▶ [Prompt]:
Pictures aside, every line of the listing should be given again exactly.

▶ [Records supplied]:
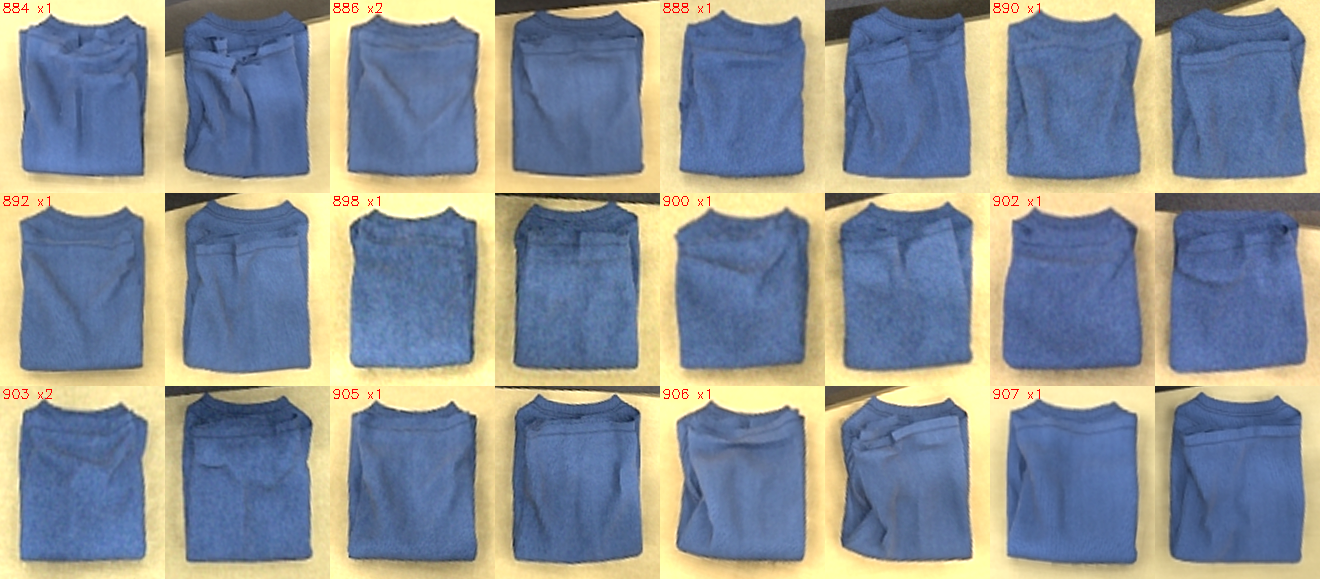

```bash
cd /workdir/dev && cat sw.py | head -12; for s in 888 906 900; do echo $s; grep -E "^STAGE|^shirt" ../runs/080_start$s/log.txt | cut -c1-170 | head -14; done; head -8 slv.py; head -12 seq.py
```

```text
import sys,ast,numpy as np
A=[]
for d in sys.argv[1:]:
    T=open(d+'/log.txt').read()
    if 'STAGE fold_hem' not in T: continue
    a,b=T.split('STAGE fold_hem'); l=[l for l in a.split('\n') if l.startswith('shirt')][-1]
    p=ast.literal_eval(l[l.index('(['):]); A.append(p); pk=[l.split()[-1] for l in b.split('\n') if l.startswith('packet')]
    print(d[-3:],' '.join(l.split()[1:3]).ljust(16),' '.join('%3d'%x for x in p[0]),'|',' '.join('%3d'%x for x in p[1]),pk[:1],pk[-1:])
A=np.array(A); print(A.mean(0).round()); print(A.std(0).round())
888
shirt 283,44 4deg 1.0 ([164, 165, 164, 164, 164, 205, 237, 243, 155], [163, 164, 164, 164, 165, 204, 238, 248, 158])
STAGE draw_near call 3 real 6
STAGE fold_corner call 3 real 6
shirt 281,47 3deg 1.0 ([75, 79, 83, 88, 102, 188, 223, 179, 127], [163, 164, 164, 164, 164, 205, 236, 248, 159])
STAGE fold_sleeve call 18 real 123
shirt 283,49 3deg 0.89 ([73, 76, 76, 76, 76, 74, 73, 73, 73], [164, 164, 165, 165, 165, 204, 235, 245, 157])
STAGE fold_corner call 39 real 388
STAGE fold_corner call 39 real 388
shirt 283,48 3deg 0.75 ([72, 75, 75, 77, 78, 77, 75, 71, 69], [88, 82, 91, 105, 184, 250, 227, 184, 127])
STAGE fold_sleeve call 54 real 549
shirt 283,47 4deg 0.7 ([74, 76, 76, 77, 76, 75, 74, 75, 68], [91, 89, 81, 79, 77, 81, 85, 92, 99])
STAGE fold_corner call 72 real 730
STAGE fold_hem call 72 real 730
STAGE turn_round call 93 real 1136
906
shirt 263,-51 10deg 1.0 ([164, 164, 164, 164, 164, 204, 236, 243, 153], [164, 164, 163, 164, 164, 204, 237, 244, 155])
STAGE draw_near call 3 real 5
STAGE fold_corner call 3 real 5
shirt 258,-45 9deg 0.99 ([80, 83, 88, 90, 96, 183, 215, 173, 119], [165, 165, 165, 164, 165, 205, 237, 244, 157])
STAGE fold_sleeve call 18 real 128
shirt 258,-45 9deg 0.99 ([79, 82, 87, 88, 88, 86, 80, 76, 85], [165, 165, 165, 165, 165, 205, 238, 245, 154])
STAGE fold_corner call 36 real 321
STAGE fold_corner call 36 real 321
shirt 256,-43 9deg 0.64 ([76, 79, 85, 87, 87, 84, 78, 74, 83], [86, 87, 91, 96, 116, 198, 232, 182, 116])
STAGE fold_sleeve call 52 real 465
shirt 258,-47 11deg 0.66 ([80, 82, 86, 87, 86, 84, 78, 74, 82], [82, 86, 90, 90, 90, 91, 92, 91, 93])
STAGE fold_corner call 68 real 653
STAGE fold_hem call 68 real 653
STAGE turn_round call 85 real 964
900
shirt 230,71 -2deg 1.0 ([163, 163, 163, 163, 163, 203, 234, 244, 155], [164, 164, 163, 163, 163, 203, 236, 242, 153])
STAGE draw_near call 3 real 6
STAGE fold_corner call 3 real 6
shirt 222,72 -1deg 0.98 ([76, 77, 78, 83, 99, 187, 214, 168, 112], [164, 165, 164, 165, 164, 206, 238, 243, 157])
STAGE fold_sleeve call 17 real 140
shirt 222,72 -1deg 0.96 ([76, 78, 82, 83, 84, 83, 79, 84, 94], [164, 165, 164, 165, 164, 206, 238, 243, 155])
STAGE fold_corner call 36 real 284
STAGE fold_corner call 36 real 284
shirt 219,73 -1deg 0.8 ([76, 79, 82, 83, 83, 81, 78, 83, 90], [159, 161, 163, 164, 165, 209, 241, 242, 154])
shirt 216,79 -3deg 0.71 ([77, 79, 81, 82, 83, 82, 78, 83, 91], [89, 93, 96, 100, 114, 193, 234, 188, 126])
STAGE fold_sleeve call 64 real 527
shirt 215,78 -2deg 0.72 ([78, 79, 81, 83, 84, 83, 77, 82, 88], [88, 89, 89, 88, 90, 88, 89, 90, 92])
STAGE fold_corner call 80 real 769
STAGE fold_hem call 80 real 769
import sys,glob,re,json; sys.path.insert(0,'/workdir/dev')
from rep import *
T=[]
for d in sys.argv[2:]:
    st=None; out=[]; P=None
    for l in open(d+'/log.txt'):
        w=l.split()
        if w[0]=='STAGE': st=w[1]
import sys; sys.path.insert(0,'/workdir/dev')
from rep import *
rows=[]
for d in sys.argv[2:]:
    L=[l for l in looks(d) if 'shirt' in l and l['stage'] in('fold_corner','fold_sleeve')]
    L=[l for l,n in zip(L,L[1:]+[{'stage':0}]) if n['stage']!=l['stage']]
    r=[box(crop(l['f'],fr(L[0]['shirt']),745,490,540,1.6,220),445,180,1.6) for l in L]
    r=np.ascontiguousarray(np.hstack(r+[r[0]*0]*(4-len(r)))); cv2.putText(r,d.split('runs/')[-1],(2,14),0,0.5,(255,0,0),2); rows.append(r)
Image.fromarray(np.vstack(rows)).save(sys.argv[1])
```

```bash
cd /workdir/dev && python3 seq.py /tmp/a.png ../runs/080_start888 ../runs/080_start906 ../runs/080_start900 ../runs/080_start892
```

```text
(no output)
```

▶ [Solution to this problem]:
```bash
cd /workdir/dev && cat sw.py | head -12; for s in 888 906 900; do echo $s; grep -E "^STAGE|^shirt" ../runs/080_start$s/log.txt | cut -c1-170 | head -14; done; head -8 slv.py; head -12 seq.py
```

```text
import sys,ast,numpy as np
A=[]
for d in sys.argv[1:]:
    T=open(d+'/log.txt').read()
    if 'STAGE fold_hem' not in T: continue
    a,b=T.split('STAGE fold_hem'); l=[l for l in a.split('\n') if l.startswith('shirt')][-1]
    p=ast.literal_eval(l[l.index('(['):]); A.append(p); pk=[l.split()[-1] for l in b.split('\n') if l.startswith('packet')]
    print(d[-3:],' '.join(l.split()[1:3]).ljust(16),' '.join('%3d'%x for x in p[0]),'|',' '.join('%3d'%x for x in p[1]),pk[:1],pk[-1:])
A=np.array(A); print(A.mean(0).round()); print(A.std(0).round())
888
shirt 283,44 4deg 1.0 ([164, 165, 164, 164, 164, 205, 237, 243, 155], [163, 164, 164, 164, 165, 204, 238, 248, 158])
STAGE draw_near call 3 real 6
STAGE fold_corner call 3 real 6
shirt 281,47 3deg 1.0 ([75, 79, 83, 88, 102, 188, 223, 179, 127], [163, 164, 164, 164, 164, 205, 236, 248, 159])
STAGE fold_sleeve call 18 real 123
shirt 283,49 3deg 0.89 ([73, 76, 76, 76, 76, 74, 73, 73, 73], [164, 164, 165, 165, 165, 204, 235, 245, 157])
STAGE fold_corner call 39 real 388
STAGE fold_corner call 39 real 388
shirt 283,48 3deg 0.75 ([72, 75, 75, 77, 78, 77, 75, 71, 69], [88, 82, 91, 105, 184, 250, 227, 184, 127])
STAGE fold_sleeve call 54 real 549
shirt 283,47 4deg 0.7 ([74, 76, 76, 77, 76, 75, 74, 75, 68], [91, 89, 81, 79, 77, 81, 85, 92, 99])
STAGE fold_corner call 72 real 730
STAGE fold_hem call 72 real 730
STAGE turn_round call 93 real 1136
906
shirt 263,-51 10deg 1.0 ([164, 164, 164, 164, 164, 204, 236, 243, 153], [164, 164, 163, 164, 164, 204, 237, 244, 155])
STAGE draw_near call 3 real 5
STAGE fold_corner call 3 real 5
shirt 258,-45 9deg 0.99 ([80, 83, 88, 90, 96, 183, 215, 173, 119], [165, 165, 165, 164, 165, 205, 237, 244, 157])
STAGE fold_sleeve call 18 real 128
shirt 258,-45 9deg 0.99 ([79, 82, 87, 88, 88, 86, 80, 76, 85], [165, 165, 165, 165, 165, 205, 238, 245, 154])
STAGE fold_corner call 36 real 321
STAGE fold_corner call 36 real 321
shirt 256,-43 9deg 0.64 ([76, 79, 85, 87, 87, 84, 78, 74, 83], [86, 87, 91, 96, 116, 198, 232, 182, 116])
STAGE fold_sleeve call 52 real 465
shirt 258,-47 11deg 0.66 ([80, 82, 86, 87, 86, 84, 78, 74, 82], [82, 86, 90, 90, 90, 91, 92, 91, 93])
STAGE fold_corner call 68 real 653
STAGE fold_hem call 68 real 653
STAGE turn_round call 85 real 964
900
shirt 230,71 -2deg 1.0 ([163, 163, 163, 163, 163, 203, 234, 244, 155], [164, 164, 163, 163, 163, 203, 236, 242, 153])
STAGE draw_near call 3 real 6
STAGE fold_corner call 3 real 6
shirt 222,72 -1deg 0.98 ([76, 77, 78, 83, 99, 187, 214, 168, 112], [164, 165, 164, 165, 164, 206, 238, 243, 157])
STAGE fold_sleeve call 17 real 140
shirt 222,72 -1deg 0.96 ([76, 78, 82, 83, 84, 83, 79, 84, 94], [164, 165, 164, 165, 164, 206, 238, 243, 155])
STAGE fold_corner call 36 real 284
STAGE fold_corner call 36 real 284
shirt 219,73 -1deg 0.8 ([76, 79, 82, 83, 83, 81, 78, 83, 90], [159, 161, 163, 164, 165, 209, 241, 242, 154])
shirt 216,79 -3deg 0.71 ([77, 79, 81, 82, 83, 82, 78, 83, 91], [89, 93, 96, 100, 114, 193, 234, 188, 126])
STAGE fold_sleeve call 64 real 527
shirt 215,78 -2deg 0.72 ([78, 79, 81, 83, 84, 83, 77, 82, 88], [88, 89, 89, 88, 90, 88, 89, 90, 92])
STAGE fold_corner call 80 real 769
STAGE fold_hem call 80 real 769
import sys,glob,re,json; sys.path.insert(0,'/workdir/dev')
from rep import *
T=[]
for d in sys.argv[2:]:
    st=None; out=[]; P=None
    for l in open(d+'/log.txt'):
        w=l.split()
        if w[0]=='STAGE': st=w[1]
import sys; sys.path.insert(0,'/workdir/dev')
from rep import *
rows=[]
for d in sys.argv[2:]:
    L=[l for l in looks(d) if 'shirt' in l and l['stage'] in('fold_corner','fold_sleeve')]
    L=[l for l,n in zip(L,L[1:]+[{'stage':0}]) if n['stage']!=l['stage']]
    r=[box(crop(l['f'],fr(L[0]['shirt']),745,490,540,1.6,220),445,180,1.6) for l in L]
    r=np.ascontiguousarray(np.hstack(r+[r[0]*0]*(4-len(r)))); cv2.putText(r,d.split('runs/')[-1],(2,14),0,0.5,(255,0,0),2); rows.append(r)
Image.fromarray(np.vstack(rows)).save(sys.argv[1])
```

```bash
cd /workdir/dev && python3 seq.py /tmp/a.png ../runs/080_start888 ../runs/080_start906 ../runs/080_start900 ../runs/080_start892
```

```text
(no output)
```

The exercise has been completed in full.